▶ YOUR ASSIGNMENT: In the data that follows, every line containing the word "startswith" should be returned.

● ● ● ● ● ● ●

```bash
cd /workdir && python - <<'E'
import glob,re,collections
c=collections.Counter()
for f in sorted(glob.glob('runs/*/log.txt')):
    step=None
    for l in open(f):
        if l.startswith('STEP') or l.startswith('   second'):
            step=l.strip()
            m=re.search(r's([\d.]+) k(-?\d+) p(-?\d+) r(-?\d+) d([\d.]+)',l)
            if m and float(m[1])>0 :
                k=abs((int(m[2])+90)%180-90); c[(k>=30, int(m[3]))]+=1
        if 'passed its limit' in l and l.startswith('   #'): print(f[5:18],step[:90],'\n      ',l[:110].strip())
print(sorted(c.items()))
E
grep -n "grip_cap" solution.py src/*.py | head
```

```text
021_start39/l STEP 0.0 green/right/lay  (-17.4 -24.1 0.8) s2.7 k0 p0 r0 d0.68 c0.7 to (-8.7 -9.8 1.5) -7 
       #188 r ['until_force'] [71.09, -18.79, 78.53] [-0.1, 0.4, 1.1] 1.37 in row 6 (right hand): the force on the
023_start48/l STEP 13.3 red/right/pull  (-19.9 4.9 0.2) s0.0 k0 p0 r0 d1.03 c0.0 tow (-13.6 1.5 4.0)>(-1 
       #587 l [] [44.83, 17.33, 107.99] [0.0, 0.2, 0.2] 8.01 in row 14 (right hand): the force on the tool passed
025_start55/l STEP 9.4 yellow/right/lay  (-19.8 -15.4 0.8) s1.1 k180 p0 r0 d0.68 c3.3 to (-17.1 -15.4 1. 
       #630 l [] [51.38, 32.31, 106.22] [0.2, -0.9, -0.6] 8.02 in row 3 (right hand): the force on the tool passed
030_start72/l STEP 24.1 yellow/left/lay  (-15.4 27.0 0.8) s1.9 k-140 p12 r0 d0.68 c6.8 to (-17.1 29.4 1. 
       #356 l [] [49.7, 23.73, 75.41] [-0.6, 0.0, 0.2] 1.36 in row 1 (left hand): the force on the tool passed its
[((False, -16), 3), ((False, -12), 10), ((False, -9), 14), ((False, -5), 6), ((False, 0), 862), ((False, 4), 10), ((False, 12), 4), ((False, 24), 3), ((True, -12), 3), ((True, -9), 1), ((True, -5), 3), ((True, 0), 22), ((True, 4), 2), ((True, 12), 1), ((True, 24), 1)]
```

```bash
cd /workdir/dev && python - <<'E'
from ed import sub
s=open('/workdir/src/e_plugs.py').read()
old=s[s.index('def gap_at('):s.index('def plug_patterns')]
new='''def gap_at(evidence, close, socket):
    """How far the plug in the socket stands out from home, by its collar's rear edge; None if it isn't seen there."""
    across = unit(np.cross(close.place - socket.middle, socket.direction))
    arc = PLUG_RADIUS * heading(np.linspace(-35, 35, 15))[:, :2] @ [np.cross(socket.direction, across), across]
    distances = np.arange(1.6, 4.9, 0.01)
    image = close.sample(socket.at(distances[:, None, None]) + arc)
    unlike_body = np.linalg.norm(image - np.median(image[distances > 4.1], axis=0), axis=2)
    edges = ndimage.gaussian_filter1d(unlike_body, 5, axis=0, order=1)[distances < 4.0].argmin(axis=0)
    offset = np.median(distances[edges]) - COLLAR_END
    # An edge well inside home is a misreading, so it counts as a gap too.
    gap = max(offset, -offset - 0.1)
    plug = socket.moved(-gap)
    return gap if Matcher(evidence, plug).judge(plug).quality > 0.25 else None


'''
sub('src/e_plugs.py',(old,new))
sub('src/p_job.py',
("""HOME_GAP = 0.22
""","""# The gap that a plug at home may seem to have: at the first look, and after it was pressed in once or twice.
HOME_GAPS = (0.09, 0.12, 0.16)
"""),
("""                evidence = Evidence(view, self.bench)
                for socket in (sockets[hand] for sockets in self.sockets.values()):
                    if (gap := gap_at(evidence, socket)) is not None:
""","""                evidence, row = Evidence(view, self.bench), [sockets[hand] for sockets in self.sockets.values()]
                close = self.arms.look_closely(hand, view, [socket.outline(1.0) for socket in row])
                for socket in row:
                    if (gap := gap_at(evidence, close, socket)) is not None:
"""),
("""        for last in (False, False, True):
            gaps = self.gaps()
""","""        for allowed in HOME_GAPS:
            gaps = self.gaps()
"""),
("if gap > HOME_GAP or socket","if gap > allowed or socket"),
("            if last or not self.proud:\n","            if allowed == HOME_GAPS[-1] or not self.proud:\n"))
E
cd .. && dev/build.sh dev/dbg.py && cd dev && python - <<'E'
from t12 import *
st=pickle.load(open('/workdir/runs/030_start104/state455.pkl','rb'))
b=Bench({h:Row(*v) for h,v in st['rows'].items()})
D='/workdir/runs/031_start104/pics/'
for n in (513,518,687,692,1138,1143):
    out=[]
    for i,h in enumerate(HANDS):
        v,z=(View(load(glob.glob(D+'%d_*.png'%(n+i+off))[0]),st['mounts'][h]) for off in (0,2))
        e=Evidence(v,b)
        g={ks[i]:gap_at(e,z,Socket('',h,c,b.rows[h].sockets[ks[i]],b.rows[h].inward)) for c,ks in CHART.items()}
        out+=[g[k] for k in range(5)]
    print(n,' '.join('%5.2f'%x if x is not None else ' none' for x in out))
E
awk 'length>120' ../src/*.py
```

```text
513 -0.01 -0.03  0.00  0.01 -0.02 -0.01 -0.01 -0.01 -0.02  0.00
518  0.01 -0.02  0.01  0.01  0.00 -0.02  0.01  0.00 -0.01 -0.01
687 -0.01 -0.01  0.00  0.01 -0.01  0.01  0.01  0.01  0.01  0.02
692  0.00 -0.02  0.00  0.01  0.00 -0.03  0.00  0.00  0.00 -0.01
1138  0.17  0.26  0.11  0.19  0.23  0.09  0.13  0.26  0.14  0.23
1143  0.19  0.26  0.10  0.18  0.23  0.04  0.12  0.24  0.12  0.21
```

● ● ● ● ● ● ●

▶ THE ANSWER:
        if l.startswith('STEP') or l.startswith('   second'):
        if 'passed its limit' in l and l.startswith('   #'): print(f[5:18],step[:90],'\n      ',l[:110].strip())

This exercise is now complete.